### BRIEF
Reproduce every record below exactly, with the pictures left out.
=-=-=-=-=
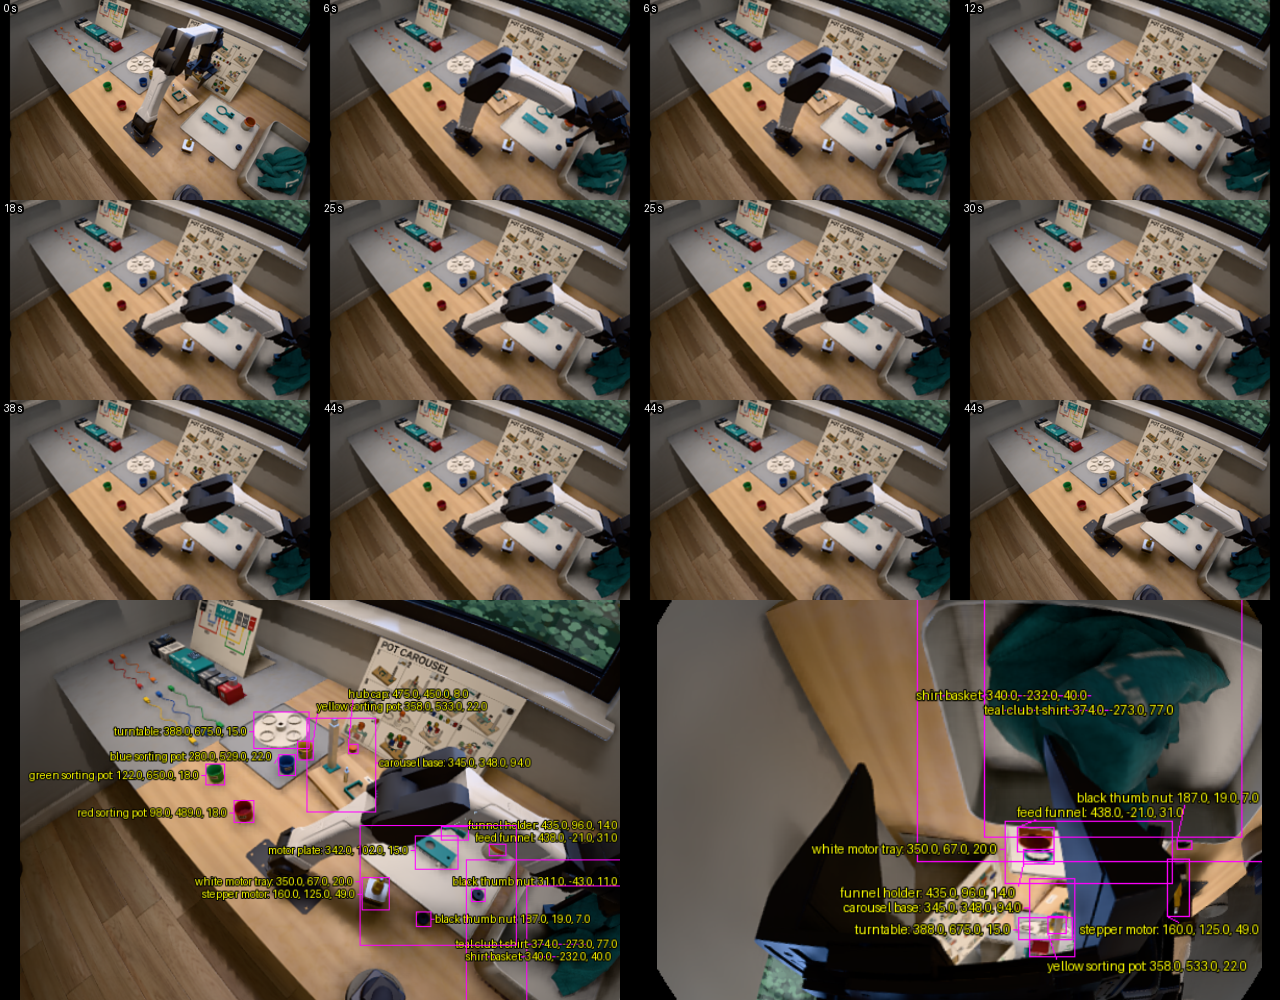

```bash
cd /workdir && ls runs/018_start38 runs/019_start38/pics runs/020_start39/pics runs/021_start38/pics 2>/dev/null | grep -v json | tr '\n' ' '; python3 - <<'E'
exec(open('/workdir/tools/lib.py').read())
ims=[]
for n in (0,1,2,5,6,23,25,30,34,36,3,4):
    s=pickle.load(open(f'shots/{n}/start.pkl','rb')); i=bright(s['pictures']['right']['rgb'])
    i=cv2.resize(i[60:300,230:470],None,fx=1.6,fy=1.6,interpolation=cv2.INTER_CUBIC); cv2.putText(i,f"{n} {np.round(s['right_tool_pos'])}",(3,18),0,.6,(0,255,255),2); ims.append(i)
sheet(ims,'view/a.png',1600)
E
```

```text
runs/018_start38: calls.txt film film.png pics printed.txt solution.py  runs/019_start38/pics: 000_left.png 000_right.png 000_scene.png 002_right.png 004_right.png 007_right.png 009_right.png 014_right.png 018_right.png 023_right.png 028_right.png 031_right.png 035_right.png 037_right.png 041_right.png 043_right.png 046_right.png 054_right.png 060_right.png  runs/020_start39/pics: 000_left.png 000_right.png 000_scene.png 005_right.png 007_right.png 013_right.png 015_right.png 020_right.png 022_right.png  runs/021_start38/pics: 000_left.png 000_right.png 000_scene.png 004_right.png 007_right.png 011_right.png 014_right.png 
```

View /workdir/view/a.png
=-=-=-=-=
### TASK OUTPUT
```bash
cd /workdir && ls runs/018_start38 runs/019_start38/pics runs/020_start39/pics runs/021_start38/pics 2>/dev/null | grep -v json | tr '\n' ' '; python3 - <<'E'
exec(open('/workdir/tools/lib.py').read())
ims=[]
for n in (0,1,2,5,6,23,25,30,34,36,3,4):
    s=pickle.load(open(f'shots/{n}/start.pkl','rb')); i=bright(s['pictures']['right']['rgb'])
    i=cv2.resize(i[60:300,230:470],None,fx=1.6,fy=1.6,interpolation=cv2.INTER_CUBIC); cv2.putText(i,f"{n} {np.round(s['right_tool_pos'])}",(3,18),0,.6,(0,255,255),2); ims.append(i)
sheet(ims,'view/a.png',1600)
E
```

```text
runs/018_start38: calls.txt film film.png pics printed.txt solution.py  runs/019_start38/pics: 000_left.png 000_right.png 000_scene.png 002_right.png 004_right.png 007_right.png 009_right.png 014_right.png 018_right.png 023_right.png 028_right.png 031_right.png 035_right.png 037_right.png 041_right.png 043_right.png 046_right.png 054_right.png 060_right.png  runs/020_start39/pics: 000_left.png 000_right.png 000_scene.png 005_right.png 007_right.png 013_right.png 015_right.png 020_right.png 022_right.png  runs/021_start38/pics: 000_left.png 000_right.png 000_scene.png 004_right.png 007_right.png 011_right.png 014_right.png 
```

View /workdir/view/a.png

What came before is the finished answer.